Marcelo Câmara: preocupação com o bem-estar social

Desde pequeno Marcelo se interessava por temas sociais. À medida que a sua intimidade com Jesus Cristo aumentava, este interesse foi se transformando em ações dedicadas a melhorar a vida do próximo.

Este artigo, baseado na biografia de Marcelo Câmara (Maria Zoê Bellani Lyra Espindola. No caminho da santidade; A vida de Marcelo Câmara, um promotor de justiça) ilustra algumas atitudes de Marcelo relacionadas com a solidariedade e responsabilidade social.

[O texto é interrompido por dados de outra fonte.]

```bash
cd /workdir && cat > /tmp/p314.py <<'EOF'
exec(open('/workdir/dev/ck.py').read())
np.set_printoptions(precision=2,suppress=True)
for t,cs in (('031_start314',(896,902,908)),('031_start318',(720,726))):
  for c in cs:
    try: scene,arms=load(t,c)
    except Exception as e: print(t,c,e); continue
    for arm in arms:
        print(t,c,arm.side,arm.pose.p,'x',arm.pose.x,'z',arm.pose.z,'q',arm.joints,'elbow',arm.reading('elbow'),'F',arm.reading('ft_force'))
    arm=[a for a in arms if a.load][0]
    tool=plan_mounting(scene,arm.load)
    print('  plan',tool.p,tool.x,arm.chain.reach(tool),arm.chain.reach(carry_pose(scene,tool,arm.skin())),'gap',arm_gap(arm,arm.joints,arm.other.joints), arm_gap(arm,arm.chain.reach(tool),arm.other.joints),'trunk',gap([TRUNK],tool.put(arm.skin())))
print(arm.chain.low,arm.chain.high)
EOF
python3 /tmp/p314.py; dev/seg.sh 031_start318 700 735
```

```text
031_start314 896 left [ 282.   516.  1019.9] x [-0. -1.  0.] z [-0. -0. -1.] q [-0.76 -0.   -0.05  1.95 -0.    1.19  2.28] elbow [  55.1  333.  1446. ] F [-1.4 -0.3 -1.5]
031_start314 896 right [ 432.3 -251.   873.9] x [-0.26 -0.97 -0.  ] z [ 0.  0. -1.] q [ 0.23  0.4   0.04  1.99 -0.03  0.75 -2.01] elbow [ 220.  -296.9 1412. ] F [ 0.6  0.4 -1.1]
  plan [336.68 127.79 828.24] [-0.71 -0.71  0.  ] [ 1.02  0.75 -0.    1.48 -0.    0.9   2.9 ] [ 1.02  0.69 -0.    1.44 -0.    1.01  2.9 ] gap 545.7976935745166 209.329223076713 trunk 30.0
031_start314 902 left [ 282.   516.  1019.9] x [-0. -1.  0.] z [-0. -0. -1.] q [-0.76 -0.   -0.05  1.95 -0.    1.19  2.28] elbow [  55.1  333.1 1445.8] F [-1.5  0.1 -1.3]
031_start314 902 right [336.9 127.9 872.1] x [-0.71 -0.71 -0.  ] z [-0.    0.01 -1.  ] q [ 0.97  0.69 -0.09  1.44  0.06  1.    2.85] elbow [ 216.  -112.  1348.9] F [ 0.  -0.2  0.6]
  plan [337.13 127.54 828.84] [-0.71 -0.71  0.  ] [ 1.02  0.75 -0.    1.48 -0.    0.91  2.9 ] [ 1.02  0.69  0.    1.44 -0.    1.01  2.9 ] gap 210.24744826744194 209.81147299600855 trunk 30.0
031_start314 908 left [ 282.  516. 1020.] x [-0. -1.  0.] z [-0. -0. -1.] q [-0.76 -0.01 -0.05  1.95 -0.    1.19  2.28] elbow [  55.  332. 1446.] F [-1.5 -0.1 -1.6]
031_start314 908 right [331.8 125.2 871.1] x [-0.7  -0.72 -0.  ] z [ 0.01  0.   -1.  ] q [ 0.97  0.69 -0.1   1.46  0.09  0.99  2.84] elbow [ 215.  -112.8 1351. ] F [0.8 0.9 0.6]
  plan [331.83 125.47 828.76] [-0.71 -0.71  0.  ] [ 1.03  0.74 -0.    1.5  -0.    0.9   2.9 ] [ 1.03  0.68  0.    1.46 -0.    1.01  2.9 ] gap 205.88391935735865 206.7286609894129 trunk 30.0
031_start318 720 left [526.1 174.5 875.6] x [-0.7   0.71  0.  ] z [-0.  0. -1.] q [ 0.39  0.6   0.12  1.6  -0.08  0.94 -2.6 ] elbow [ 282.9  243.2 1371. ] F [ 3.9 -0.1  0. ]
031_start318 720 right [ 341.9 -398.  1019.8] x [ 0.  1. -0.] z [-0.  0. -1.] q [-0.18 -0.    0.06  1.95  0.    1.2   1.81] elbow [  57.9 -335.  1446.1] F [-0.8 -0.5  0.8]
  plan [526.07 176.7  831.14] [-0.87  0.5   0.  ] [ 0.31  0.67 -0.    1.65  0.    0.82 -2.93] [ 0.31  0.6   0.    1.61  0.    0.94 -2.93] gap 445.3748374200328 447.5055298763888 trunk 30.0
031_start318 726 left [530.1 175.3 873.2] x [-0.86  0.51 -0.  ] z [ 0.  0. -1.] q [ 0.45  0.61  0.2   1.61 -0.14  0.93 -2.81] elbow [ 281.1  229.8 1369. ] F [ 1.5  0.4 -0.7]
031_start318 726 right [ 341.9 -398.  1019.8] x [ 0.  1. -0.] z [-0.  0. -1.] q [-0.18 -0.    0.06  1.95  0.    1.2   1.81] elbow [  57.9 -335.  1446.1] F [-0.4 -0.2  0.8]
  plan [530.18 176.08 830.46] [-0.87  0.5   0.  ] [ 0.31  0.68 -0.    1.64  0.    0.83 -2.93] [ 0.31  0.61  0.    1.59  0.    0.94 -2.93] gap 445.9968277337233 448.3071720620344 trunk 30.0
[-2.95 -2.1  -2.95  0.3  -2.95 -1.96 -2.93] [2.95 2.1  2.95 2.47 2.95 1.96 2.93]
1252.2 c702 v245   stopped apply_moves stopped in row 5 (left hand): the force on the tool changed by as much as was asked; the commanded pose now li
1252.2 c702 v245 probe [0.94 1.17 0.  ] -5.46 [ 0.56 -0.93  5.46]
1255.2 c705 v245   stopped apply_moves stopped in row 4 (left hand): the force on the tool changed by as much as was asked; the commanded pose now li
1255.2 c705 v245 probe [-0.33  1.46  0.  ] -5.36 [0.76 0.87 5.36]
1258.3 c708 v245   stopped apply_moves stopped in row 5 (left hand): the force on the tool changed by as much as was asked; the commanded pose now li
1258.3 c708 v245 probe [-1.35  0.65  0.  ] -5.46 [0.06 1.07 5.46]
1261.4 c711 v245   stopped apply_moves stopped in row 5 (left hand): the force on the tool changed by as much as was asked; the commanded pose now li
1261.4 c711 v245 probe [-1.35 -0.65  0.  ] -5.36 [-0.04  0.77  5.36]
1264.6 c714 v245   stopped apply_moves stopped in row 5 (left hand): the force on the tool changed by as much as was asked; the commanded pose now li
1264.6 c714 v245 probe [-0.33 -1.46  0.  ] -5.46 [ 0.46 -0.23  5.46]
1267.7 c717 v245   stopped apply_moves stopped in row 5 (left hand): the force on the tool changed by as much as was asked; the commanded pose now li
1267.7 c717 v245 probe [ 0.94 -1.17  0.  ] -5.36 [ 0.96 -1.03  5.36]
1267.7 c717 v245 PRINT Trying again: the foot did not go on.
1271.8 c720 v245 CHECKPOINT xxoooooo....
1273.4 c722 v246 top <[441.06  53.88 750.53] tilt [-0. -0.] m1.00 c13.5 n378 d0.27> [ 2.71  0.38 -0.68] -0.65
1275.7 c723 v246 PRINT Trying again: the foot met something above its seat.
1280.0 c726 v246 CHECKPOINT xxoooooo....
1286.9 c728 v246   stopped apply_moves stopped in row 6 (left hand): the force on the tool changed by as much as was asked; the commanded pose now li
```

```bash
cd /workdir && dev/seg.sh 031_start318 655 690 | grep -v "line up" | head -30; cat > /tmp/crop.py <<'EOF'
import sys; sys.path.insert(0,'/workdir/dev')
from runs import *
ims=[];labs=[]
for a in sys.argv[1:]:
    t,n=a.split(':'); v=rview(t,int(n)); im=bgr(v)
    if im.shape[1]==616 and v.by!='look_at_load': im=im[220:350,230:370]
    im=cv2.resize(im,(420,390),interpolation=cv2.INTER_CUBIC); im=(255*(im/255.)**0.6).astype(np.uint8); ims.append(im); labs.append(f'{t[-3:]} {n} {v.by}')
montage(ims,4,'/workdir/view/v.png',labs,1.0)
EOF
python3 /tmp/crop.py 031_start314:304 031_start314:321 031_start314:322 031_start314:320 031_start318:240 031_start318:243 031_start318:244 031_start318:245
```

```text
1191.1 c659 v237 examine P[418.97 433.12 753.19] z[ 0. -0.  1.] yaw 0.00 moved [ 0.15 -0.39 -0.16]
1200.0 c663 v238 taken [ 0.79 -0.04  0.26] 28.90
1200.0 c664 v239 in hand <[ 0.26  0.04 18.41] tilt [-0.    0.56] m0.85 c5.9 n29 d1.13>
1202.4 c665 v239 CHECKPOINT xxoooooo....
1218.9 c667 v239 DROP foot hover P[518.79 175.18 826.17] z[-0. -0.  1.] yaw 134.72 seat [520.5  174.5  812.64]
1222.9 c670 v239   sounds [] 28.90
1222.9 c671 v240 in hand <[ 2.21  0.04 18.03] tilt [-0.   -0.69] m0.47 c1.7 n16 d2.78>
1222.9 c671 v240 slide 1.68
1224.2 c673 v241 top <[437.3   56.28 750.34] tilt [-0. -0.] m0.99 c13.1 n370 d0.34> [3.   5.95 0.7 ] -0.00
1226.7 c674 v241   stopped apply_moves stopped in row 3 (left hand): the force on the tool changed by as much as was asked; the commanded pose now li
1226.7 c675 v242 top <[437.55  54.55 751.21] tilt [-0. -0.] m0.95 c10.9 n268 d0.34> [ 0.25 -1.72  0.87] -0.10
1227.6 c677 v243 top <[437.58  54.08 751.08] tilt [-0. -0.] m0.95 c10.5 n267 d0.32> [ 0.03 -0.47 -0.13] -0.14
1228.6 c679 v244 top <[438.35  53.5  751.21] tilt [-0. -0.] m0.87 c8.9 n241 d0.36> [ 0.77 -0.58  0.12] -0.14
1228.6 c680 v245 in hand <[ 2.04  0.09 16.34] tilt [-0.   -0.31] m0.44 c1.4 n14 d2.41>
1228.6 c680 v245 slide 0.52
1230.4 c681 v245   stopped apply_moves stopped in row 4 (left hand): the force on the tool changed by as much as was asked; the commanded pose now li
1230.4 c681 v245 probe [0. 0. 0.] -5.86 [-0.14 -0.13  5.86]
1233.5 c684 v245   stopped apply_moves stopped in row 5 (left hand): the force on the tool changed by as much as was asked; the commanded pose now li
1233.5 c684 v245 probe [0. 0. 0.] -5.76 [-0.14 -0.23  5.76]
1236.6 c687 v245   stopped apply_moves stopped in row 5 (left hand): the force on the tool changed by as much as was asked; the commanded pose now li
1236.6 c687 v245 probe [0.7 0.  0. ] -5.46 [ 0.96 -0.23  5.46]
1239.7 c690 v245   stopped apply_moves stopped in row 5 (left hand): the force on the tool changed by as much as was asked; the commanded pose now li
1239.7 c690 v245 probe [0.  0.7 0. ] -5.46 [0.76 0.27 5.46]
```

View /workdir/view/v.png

Marcelo era uma criança educada, responsável, amiga e alegre, uma criança igual a todas as outras. Mas chama a atenção em sua vida que desde muito pequeno (por volta de seis anos de idade), Marcelo tivesse interesse por assuntos que usualmente não despertam o entusiasmo dos colegas e amigos da mesma idade, assuntos relacionados ao bem comum, como o governo da cidade e o bem-estar do próximo. O depoimento de Ivan Farias, amigo da família, demonstra essa preocupação do menino: “Marcelo, desde muito cedo já se diferenciava de seus pares da mesma idade, tendo pensamentos ideais e ações norteadas pela prática de ações virtuosas, visando sempre o bem-estar social do próximo”.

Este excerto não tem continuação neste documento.